Samsung Pay – No, Samsung, pay more attention to supporting this feature
I was really looking forward to the day I could leave my wallet in my pocket and use my phone to pay for stuff. Samsung was looking forward to that day too, and has offered multiple incentives to get people using the feature. Unfortunately, they’ve done an astoundingly-poor job of getting banks on-board to support Samsung Pay. I have a lot of cards in my wallet (from both local and national institutions), and I don’t think a single one is supported. I’d love to use Samsung Pay someday, if they ever let me.

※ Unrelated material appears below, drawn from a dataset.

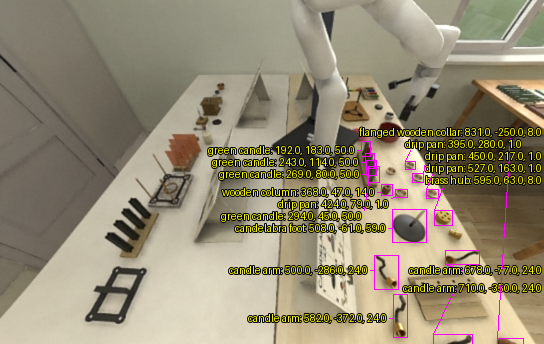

There was a brief, shining moment where I did actually use the app though. They started allowing you to store membership and loyalty cards in the app. These cards flood my keychain and my wallet, so I was thrilled to be able to add them to my phone. Certain ones like my Costco card are natively supported, while others like my library cards worked by manual addition. I got them all programmed in and ready to go, and I used it once at a grocery store, much to my delight. Then I went the second time to a grocery store with famously poor cell reception and my cards would not work whatsoever. Shortly thereafter, an update occurred and my entire portfolio of cards disappeared, never to be seen again. That was the end of that experiment.
In conclusion, I hate this phone with a passion
I love Android so much better than iPhone for a host of reasons, and I had such high hopes that my original Android experience would turn around with improved hardware. Unfortunately, if this phone is any indication, Android hasn’t matured quite yet and the hardware is largely to blame. For being the Cadillac of Android smartphones in 2016, I find myself dumbfounded as to why my experience is so overwhelmingly negative. I find myself now counting the months and days until I’m eligible to upgrade out of the Samsung Galaxy S7 Edge into a more stable, capable smartphone, and I really wish that wasn’t the case.